Common problems and practical fixes

Start with timestamps, browser developer tools and the logs on both sides. Repeatedly replacing secrets rarely fixes a hostname, TLS, role or callback problem and makes the evidence harder to follow.

  • Incorrect -b formatting causes API connection failures; use hostname:secret without publishing it in shell history where practical.
  • TLS name mismatches between the configured endpoint and certificate cause misleading connection errors.
  • An isolated frontend is not highly available until its database, storage and proxy are designed accordingly.

06

Production hardening and upgrades

Restrict who can create rooms, define recording retention, test accessibility and document the integration owner. Pin or approve connector updates, subscribe to upstream releases and repeat the acceptance test after changes to the LMS, connector, BigBlueButton or reverse proxy.

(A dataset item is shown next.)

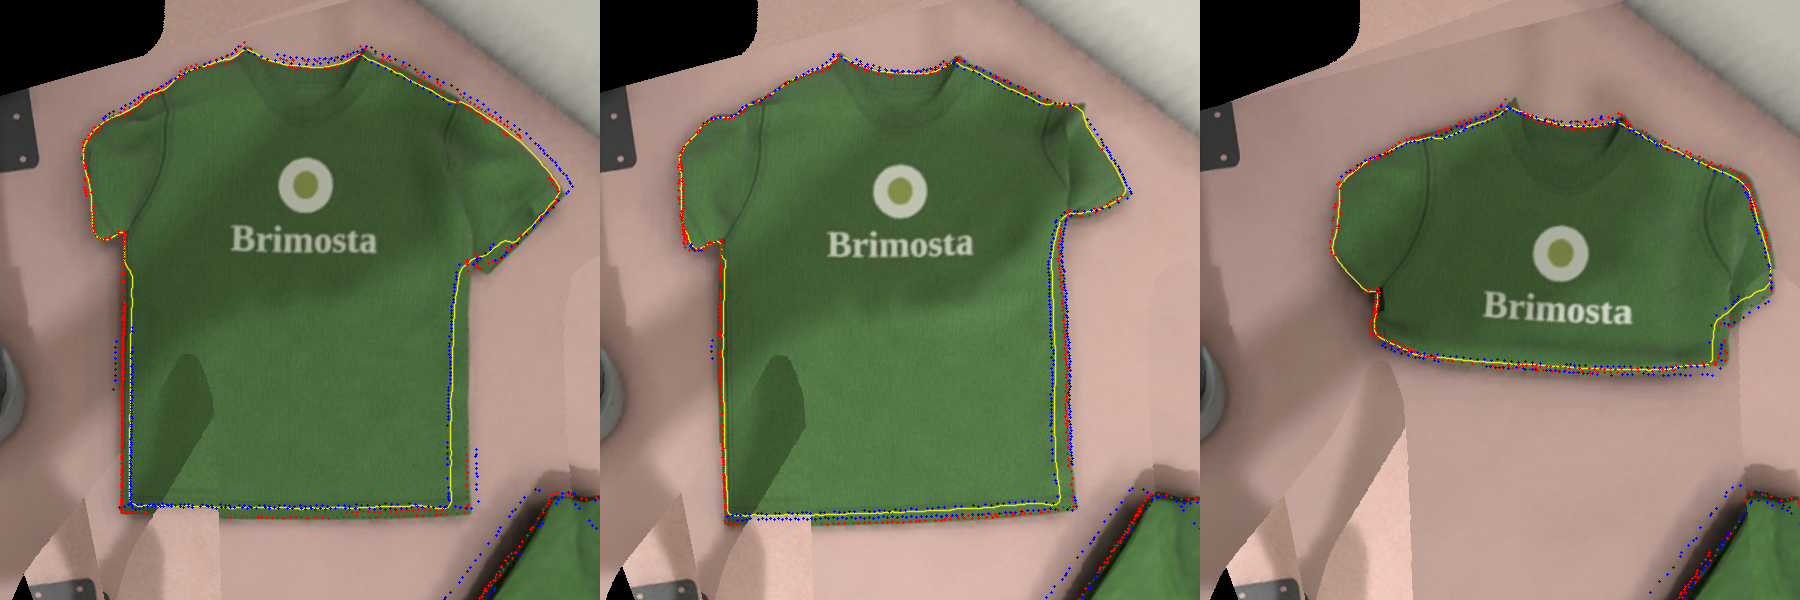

  • Do not expose the BigBlueButton shared secret to course authors or client-side JavaScript.
  • Use least-privilege teacher roles and test guest, suspended and unenrolled users.
  • Monitor API errors, failed joins, recording processing and disk growth.
  • Keep a short rollback runbook: previous package, configuration backup and maintenance window.

Evidence base

Sources and further reading

We prefer project documentation and first-party product guidance. Community links are included where they reveal recurring operational questions rather than establish product guarantees.

  1. Standalone Greenlight installation (opens in a new tab)
  2. Greenlight external authentication (opens in a new tab)
  3. BigBlueButton API documentation (opens in a new tab)

Practical answers

Questions teams ask

Can Greenlight isolated and BigBlueButton run on the same server?

They should normally be separated. BigBlueButton expects a clean, dedicated media host; co-location creates port, resource and upgrade conflicts.

Should I point the integration at Scalelite?

Yes when you operate a Scalelite pool. Use the load balancer API URL and secret so new meetings can be assigned across healthy BigBlueButton nodes.

Why do recordings not appear immediately?

BigBlueButton publishes recordings asynchronously after a meeting ends. Long meetings and busy processing queues take longer; check recording status before changing the connector.